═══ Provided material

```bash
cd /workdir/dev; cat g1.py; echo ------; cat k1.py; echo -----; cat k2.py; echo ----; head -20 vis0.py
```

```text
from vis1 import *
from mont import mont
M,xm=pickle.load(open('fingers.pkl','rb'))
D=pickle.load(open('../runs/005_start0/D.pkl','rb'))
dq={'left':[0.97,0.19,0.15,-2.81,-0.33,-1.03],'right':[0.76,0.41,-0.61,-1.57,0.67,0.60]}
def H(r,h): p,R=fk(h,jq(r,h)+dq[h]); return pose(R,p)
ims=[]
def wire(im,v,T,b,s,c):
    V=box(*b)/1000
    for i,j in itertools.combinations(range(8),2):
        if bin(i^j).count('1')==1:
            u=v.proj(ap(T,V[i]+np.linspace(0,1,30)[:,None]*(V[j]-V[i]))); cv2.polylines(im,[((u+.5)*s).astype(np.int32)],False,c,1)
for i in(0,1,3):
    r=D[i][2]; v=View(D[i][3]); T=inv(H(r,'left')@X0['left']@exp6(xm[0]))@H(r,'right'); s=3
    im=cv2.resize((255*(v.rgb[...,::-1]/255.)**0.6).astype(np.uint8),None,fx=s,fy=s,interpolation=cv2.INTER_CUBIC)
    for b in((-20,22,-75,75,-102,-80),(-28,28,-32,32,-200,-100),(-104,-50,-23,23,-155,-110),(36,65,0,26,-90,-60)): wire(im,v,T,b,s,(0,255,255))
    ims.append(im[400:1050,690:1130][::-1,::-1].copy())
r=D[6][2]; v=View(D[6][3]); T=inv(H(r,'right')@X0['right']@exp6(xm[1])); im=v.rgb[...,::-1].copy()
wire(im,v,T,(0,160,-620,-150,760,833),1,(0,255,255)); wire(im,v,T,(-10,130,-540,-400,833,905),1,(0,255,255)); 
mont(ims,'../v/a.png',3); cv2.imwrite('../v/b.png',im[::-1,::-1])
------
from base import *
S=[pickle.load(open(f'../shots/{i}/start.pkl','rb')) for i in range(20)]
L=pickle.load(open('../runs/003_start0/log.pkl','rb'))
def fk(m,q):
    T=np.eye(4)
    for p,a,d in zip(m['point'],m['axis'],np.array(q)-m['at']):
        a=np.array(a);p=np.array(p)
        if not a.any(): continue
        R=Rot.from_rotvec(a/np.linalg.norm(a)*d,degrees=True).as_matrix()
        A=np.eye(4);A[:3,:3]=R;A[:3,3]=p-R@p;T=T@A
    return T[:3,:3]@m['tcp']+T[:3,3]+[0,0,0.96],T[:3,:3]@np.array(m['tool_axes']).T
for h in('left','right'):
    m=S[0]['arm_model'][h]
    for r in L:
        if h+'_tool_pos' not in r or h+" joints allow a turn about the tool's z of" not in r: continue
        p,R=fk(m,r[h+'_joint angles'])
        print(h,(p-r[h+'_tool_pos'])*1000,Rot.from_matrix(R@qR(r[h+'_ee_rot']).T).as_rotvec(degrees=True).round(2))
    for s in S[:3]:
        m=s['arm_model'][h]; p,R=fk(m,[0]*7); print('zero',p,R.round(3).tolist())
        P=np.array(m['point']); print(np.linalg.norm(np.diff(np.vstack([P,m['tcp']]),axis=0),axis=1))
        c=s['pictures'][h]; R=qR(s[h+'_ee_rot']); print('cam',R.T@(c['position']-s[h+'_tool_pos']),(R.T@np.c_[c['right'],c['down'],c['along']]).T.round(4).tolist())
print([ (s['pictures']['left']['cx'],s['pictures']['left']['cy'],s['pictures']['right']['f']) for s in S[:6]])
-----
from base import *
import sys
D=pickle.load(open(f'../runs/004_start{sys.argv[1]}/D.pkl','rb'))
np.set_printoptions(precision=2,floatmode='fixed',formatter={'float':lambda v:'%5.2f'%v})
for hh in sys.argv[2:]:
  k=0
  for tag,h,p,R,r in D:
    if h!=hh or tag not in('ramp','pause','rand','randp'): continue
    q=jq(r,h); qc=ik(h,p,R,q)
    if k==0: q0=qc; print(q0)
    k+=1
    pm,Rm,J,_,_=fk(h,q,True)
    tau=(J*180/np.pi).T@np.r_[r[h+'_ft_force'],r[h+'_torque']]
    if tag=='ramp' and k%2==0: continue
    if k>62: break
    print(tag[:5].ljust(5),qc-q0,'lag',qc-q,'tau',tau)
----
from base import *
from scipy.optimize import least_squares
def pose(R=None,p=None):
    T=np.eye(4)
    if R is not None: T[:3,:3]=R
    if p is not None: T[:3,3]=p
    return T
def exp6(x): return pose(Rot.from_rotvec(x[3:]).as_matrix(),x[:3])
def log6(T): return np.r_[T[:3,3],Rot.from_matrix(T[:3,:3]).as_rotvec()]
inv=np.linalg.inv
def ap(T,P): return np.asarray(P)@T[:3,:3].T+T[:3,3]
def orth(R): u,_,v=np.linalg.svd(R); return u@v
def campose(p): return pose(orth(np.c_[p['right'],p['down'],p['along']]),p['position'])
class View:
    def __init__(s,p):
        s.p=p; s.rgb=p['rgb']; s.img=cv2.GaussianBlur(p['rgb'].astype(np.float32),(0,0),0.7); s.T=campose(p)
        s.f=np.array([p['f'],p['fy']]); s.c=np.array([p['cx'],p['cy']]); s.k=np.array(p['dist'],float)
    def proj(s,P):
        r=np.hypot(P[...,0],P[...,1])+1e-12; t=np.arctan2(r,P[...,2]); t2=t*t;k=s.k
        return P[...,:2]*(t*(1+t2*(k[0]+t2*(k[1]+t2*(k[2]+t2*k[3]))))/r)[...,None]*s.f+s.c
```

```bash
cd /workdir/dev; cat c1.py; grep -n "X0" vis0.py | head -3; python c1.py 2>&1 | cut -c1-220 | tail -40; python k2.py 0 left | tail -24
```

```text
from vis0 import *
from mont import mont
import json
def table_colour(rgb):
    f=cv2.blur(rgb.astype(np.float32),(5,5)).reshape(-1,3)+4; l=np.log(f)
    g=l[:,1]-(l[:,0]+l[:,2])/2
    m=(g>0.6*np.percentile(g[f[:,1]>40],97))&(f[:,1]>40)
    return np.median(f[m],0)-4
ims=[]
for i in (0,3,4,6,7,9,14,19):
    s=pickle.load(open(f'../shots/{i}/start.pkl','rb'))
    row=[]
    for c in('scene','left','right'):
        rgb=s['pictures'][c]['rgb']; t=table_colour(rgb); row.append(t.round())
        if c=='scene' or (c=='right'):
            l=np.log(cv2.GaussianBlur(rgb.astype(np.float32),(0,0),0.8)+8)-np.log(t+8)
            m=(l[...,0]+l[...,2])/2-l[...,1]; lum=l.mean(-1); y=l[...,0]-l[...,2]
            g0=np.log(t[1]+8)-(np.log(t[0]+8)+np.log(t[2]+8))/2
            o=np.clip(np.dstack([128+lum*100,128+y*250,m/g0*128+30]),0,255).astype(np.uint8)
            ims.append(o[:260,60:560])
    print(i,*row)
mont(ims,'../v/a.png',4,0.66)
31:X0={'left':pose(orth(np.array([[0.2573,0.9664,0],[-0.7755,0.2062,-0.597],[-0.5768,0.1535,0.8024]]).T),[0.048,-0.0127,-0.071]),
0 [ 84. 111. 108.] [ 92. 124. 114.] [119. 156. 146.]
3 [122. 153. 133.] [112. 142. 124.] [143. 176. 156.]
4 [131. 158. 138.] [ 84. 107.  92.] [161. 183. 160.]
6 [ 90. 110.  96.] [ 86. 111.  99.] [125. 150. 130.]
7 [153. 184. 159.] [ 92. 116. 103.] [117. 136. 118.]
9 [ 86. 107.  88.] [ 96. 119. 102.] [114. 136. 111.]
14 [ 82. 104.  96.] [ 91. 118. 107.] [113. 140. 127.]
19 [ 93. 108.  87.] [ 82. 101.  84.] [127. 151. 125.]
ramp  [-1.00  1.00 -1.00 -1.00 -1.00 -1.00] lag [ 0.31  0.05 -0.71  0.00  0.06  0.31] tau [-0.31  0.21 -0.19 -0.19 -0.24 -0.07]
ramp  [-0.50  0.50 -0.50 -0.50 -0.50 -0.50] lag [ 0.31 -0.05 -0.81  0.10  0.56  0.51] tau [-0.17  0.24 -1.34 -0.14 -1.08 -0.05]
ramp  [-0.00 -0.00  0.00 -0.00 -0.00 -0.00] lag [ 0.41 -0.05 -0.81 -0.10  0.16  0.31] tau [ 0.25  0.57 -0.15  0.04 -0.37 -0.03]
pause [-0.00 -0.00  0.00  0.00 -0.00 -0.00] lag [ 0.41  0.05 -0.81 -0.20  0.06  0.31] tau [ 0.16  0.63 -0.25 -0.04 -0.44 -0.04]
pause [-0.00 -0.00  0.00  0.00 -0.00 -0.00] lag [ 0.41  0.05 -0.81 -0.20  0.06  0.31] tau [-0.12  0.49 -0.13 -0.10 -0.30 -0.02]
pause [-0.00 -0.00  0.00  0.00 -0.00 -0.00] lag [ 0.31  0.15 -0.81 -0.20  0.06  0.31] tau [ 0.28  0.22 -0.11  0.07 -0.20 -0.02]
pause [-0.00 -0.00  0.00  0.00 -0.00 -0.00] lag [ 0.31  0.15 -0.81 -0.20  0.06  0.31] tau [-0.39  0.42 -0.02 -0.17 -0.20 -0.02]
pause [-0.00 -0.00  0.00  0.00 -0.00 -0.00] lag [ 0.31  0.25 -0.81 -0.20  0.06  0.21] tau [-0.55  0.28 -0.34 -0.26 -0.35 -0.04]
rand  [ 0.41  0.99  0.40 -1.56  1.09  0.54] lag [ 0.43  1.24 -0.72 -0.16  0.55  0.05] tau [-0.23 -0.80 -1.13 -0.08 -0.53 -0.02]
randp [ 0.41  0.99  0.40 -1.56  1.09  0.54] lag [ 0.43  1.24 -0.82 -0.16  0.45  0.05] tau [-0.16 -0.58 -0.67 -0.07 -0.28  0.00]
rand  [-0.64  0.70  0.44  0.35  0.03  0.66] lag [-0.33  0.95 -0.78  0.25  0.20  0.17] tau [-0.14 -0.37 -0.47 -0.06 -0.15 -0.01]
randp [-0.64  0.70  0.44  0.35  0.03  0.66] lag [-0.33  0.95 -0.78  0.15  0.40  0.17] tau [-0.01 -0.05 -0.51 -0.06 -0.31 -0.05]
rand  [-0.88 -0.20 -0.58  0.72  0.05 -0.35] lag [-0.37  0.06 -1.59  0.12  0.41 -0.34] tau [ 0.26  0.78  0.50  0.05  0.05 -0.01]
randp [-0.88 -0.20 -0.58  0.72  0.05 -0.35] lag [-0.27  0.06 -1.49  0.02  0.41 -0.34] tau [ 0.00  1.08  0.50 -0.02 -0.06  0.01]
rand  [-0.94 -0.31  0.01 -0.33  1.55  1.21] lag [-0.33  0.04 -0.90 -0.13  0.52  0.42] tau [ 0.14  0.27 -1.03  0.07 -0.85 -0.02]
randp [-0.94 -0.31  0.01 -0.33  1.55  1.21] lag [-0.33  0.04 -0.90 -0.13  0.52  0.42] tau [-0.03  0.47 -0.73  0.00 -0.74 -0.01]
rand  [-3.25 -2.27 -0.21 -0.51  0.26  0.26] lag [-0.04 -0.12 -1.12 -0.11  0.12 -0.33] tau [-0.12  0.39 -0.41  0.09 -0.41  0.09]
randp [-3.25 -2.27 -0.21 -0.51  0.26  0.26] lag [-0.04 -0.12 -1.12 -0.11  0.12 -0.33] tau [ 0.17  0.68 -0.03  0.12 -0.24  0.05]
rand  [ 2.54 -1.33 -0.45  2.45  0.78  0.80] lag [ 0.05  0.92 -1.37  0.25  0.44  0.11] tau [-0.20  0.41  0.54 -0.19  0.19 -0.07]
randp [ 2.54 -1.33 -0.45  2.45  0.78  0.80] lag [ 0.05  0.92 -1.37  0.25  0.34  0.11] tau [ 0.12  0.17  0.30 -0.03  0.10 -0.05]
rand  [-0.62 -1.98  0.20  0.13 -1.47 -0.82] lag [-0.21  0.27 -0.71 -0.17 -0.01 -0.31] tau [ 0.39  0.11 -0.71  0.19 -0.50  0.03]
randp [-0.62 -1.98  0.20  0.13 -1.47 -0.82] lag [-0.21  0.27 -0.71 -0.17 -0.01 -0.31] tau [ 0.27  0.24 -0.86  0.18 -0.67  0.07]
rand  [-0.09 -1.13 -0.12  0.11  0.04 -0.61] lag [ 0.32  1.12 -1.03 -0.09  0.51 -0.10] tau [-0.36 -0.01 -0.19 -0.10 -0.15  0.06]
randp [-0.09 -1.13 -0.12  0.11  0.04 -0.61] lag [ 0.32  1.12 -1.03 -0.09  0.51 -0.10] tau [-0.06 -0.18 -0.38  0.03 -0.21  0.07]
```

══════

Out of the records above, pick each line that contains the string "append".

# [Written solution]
    ims.append(im[400:1050,690:1130][::-1,::-1].copy())
        rgb=s['pictures'][c]['rgb']; t=table_colour(rgb); row.append(t.round())
            ims.append(o[:260,60:560])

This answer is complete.